Ulusal güvenlik danışmanı Bolton ve Dışişleri Bakanı Pompeo
şahinlerin ön saflarında yer alıyor. Pompeo da pazar günü İranlı
"liderlerin yolsuzluğundan" bahisle onları "mafyaya" benzeten bir
konuşma yapmıştı. Yine dün, İsrail Başbakanı Netanyahu, Trump ve
Pompeo'nun sert sözlerinden övgüyle bahsetti. Son dönemde
bölgemizdeki İran karşıtı havadan en çok istifade eden kuşkusuz
Netanyahu. İsrail'de "apartheid rejimini" tesis eden ırkçı bir
yasayı (Yahudi ulus-devlet yasasını) rahatlıkla geçirebildi. Hem de
Siyonizmin hedefine ulaştıklarını ilan ederek:
"Theodor Herzl'in vizyonunu açıklamasından 122 yıl sonra bu yasayla
varoluşumuzun kurucu prensibini tanımladık." Suudi Arabistan ise
İran'a ambargoyla petrol arzında bir sorun olmayacağını garanti
etmiş durumda zaten.
Trump yönetimi mayıstan itibaren İran'daki rejim karşıtı
gösterileri destekliyor.
Ve İran'dan yeni nükleer anlaşma için 12 temel şartı kabul etmesini
istiyor. Bu şartlardan dördü nükleer faaliyetlerle ilgili iken,
diğer sekizi İran'ın İsrail ve Körfez'i rahatsız eden
"yayılmacılığıyla" alakalı. Bunlar, ABD vatandaşı tutukluları
bırakmayı, Hizbullah, Hamas ve İslami Cihad gibi gruplara yardımı
kesmeyi, Suriye'den çekilmeyi, Irak'ın egemenliğine saygı
göstermeyi, Yemen'de Husi'lere desteği kesmeyi, Kudüs Gücü'nün
askeri faaliyetlerini bitirmesini, Taliban ve El-Kaide'ye desteği
kesmeyi ve komşulara yönelik saldırgan tutumdan vazgeçmeyi
içeriyordu. Bu şartların İran için kabul edilemezliği ortada. Ancak
ambargo kıskacı da daralıyor. Washington "eşi benzeri olmayan bir
mali baskı" için son hazırlıklarını yürütüyor.
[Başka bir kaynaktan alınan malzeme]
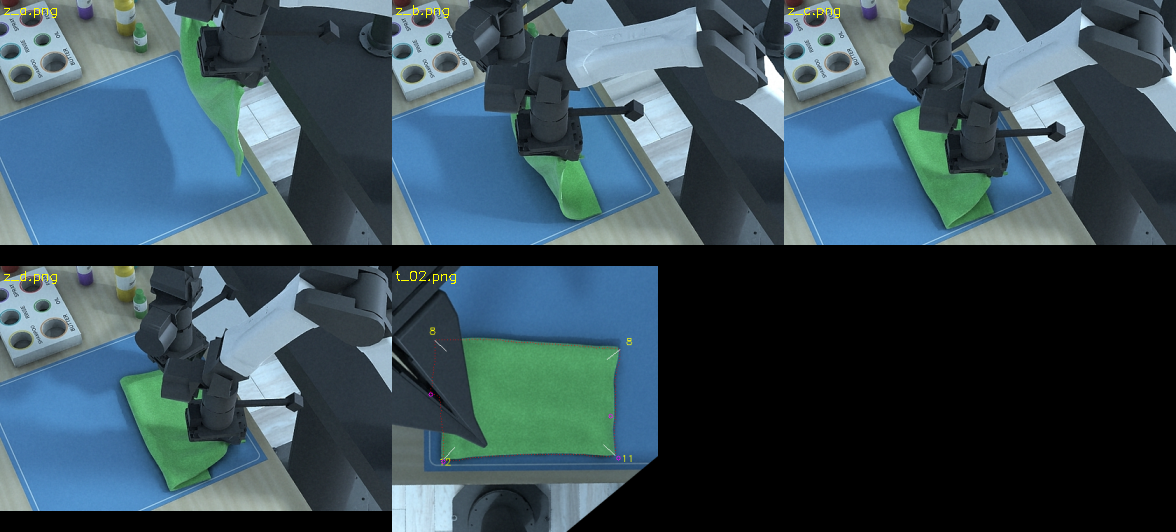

ABD'li yetkililer uluslararası firmaları İran ile ticaret
yapmamaları, aksi takdirde yaptırımlarla karşılaşacakları yönünde
uyarmakla meşgul. Hatta ABD maliye bakanlığından bir heyet
Ankara'da TOBB üyesi işadamları ile görüşerek uyarılarını
ilettiler.
Önümüzdeki dört ay yeni gerginliklere gebe. Bakalım Tahran, Trump kıskacından çıkmak için neler yapabilecek?